I recently had the opportunity to talk with Pooja about Little Guru Skool, how she got it off the ground, and where she sees it going. She and her books have recently been splashed around in the press and she has some great insight on the constant "balance" we all crave in parenting our children. Plus she's just a rockstar. LittleGuruSkool books and DVDs are available at LittleGuruSkool.com, as well as Amazon.com. Also, you can preview the DVDS or sample songs from the CDs at Pooja's site. Readers, meet Pooja:

Tell us about your inspiration to start Little GuruSkool.

Well, I am a first-generation Indian and I wanted to make sure my son was learning about India. I used to be very hesitant about letting him watch videos but then I came upon the "Baby Einstein" series and I really came to admire it. The reality is that, in this day and age, both parents are busy and kids are going to watch t.v. This is of course a deviation from the Indian mindset that somebody should always be taking care of a child so I had my own issues with it. But I found Baby Einstein to be interactive and definitely educational. When I tried to find something like the Baby Einstein series that was focused on Indians, I was surprised to see there really was nothing out there.

Why were you surprised?

You just never think that you have had the "big idea" so when I found myself really thinking that if I was going to find content I was going to have to write it myself, I found that surprising. Everything I found, here and in India, just didn't appeal to me in terms of quality, or wasn't age-appropriate. And when I started asking other Indian parents if they had had any luck in finding good, entertaining, educational books or DVDS about India, I was amazed by how eager they were to find the same sort of thing.

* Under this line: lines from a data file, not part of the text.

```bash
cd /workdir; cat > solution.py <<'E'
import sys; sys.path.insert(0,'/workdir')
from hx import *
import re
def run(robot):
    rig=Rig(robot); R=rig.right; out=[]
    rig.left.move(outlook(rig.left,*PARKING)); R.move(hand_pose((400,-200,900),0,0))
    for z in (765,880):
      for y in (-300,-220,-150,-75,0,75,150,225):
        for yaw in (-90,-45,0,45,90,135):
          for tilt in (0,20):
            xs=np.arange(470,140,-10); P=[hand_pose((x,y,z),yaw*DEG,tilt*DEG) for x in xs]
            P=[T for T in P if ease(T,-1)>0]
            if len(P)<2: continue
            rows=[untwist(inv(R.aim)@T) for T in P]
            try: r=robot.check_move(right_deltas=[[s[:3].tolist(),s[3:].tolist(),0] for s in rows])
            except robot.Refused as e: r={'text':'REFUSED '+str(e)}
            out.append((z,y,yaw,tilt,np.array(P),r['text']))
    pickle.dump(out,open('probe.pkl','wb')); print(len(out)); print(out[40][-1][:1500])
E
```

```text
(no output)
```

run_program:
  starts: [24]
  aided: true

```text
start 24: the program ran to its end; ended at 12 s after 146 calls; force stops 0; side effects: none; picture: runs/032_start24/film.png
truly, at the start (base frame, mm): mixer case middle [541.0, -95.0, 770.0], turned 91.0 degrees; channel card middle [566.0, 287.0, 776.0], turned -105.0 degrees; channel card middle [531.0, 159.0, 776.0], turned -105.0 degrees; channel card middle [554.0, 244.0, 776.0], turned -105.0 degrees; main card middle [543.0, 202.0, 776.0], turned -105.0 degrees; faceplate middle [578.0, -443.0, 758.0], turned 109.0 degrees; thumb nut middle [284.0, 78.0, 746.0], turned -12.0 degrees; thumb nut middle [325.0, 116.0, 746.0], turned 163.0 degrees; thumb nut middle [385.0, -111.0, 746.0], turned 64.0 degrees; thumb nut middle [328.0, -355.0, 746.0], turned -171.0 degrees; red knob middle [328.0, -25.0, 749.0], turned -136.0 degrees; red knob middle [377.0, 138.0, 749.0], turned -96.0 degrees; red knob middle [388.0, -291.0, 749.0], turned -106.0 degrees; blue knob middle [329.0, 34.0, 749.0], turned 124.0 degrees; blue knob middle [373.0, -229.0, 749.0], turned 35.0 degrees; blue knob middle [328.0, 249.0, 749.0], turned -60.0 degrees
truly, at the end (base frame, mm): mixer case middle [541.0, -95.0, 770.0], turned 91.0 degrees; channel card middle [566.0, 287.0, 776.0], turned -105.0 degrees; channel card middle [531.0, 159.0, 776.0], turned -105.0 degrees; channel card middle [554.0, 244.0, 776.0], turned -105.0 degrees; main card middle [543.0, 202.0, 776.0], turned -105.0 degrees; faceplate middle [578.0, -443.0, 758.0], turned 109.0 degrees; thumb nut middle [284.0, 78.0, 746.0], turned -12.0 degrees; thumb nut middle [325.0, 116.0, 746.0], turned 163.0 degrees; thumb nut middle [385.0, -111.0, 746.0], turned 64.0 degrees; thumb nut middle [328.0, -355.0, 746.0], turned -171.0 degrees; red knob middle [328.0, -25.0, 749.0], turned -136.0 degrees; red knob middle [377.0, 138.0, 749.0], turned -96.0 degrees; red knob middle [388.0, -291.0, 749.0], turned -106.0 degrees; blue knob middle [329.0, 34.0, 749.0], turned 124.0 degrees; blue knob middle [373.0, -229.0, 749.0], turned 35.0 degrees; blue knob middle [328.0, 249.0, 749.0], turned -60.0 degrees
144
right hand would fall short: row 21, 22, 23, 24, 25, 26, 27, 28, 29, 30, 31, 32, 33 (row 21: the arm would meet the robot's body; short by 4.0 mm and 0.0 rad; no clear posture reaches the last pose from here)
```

Lots of our readers grapple with the conundrum of exposing our kids to Indian culture. How do your books and DVDs do this?

I like to think the books and DVDs provide a good balance of Western and Indian culture. Which is really how I wanted my son to grow up. The material isn't "too ethnic" and the sensibility in terms of content and illustration is modern. It's different from other "Indian" products--it isn't designed to be any sort of language immersion. Instead, I hope the books and other materials subtly expose children to portions of what makes Indian culture great--the sights, the sounds, the music, the language.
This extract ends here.